"The actor if you missed the long piece about it in the New York Times, or the many social media posts promoting Parker's involvement served as a judge for the Booker this year, a process that required her to read 153 books, some of them on the New York subway while being followed by a film crew. Oh let me try!!! Parker had posted to Booker organisers last year, and for reasons that became obvious this week, they did."
"I know what you are going to say; that anything short of full-throated support for Parker's adorable engagement with books in general and the Booker prize in particular is just unacceptable snobbery. There is nothing wrong with an actor involving herself in literary life or using her cultural weight to promote literacy. And it goes without saying we are all weepingly grateful to anyone with a platform bigger than that of the dowdy stay-at-home novelist who harnesses her glamour and spotlight for good."
People seek small joys in celebrity appearances at literary events.
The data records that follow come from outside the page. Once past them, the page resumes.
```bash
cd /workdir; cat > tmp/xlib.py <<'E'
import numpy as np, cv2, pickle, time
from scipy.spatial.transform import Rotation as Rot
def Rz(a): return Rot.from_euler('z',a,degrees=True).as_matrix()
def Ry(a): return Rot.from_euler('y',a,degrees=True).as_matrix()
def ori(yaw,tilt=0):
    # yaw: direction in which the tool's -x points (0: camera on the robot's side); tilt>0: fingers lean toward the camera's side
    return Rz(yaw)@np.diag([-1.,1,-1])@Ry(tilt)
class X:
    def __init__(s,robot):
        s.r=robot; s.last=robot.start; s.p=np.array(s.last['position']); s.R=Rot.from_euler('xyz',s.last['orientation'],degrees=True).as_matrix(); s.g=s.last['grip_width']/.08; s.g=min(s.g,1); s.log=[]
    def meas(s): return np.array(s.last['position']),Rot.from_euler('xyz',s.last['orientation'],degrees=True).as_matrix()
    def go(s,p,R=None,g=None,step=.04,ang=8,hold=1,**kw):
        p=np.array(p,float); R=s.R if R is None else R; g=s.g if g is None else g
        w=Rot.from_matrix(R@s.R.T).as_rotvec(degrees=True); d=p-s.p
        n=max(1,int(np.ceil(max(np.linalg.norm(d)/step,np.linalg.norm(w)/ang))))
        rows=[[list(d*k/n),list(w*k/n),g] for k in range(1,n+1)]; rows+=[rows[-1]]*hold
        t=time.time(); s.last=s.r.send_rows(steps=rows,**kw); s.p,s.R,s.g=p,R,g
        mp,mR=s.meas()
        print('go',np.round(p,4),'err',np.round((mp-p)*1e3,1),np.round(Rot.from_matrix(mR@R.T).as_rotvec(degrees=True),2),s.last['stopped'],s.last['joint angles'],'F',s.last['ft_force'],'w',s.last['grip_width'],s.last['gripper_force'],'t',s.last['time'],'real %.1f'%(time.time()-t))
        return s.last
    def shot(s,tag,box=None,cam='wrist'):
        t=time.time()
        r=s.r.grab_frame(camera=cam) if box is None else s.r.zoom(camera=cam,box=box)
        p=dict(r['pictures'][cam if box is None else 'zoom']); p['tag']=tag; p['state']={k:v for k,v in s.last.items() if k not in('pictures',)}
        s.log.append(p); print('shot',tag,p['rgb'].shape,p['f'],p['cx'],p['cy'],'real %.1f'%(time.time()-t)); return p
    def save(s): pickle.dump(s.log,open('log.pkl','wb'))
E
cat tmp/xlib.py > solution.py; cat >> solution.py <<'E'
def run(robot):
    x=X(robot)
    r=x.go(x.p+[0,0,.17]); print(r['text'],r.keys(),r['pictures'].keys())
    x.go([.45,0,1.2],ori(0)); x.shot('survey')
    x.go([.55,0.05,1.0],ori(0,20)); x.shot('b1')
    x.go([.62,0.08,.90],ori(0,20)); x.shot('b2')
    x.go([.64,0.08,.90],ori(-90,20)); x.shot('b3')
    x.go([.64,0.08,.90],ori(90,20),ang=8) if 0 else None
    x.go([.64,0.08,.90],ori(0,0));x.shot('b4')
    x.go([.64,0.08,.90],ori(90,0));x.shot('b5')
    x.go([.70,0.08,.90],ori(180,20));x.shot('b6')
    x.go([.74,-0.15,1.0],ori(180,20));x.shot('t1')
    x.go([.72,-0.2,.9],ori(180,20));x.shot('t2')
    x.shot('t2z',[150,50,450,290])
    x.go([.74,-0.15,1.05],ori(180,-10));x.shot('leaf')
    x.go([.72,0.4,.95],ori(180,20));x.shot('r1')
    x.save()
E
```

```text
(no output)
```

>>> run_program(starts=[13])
Sarah Jessica Parker served as a Booker judge and read 153 books, sometimes on the New York subway while followed by a film crew. Literary figures crowded award-ceremony photographs with Parker. Celebrity book clubs and star endorsements operate as PR extensions comparable to animal-charity work or UN ambassadorships and can elevate attention to literature. Celebrity-curated bookish imagery often feels performative, using glamour to validate reading. Examples include Natalie Portman posing with Virginia Woolf, Emma Roberts pictured with a Joan Didion anthology, and Kaia Gerber styling reading as sexy. Such trends provoke questions about authenticity, snobbery, and commodification of reading.